GAYS MILLS - The garden seed catalogs are out and gardeners are poring over them, shopping and drooling and making their plans for garden 2.018. What a pleasant task to sit inside, warm and toasty on a Wisconsin winter day, watching an It’s-a- Wonderful-Life style, snow globe snowfall outside and day dreaming of what’s to come.

Soon (around Valentine’s Day) Joe Brandt will crank up Greenhouse #1 at the Village Greenhouse in Gays Mills. We’ll then have a place to visit that’s warm and humid and green again, filled with juxtapositioned young plants as, just beyond the plastic, inches away, the late winter drags on as it always does. The Greenhouse in February and March is a real spirit lifter and a hopeful promise of coming spring.

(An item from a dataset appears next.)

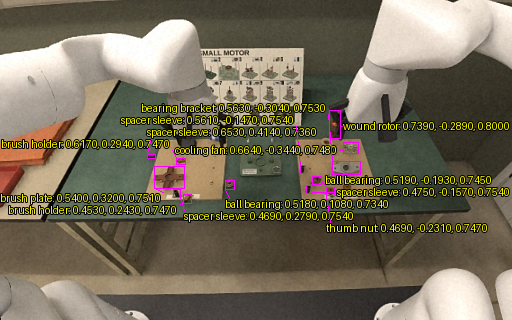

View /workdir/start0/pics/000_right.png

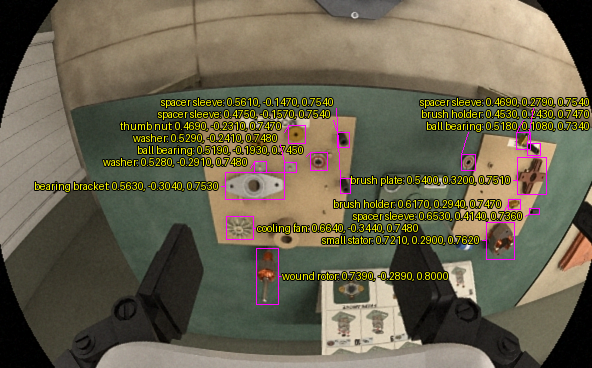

Sweet corn is a much-loved garden standard. It’s right up there with tomatoes as a favorite garden crop. Sweet corn is a prideful thing to grow, tall and bold, those dark green leaves decorated with a showy, tawny tassel. It’s an all-American symbol of summer’s bounty. 

One of my first FFA projects in high school was sweet corn. I partnered with my friend Craig on a one-acre field of Golden Bantam near a major thoroughfare. We learned a lot on that project and the next year we expanded to three acres. We planted and pampered the corn, cultivated, hand weeded, irrigated, applied sulfur powder to the silks (for earworm control) with a paintbrush, and picked it. It was sold it from a roadside stand that we had cobbled together on the edge of the field. We got 50 cents a baker’s dozen for the crop and thought we were rich when we were done. In those days when we were too young to get hired for other jobs, it seemed like a lot of money.

Thousands of acres of corn decorate the landscape around us here every summer. But that’s field corn, grown for grain or silage, and, much of it anymore, for ethanol production.  I’m told that if you catch it just right, field corn can be eaten like sweet corn. All corn goes through the same growth stages and the best one for human consumption is when the kernels are in the milk stage. Full of sugary liquid before it turns to starch, the milk stage occurs quite fast when conditions are right.

Scientists have been busy for decades creating sweet corn that is bred for its high sugar content and a longer window of time for harvesting at the milk stage. The scientists are still busy; new varieties appear every year to tempt gardeners.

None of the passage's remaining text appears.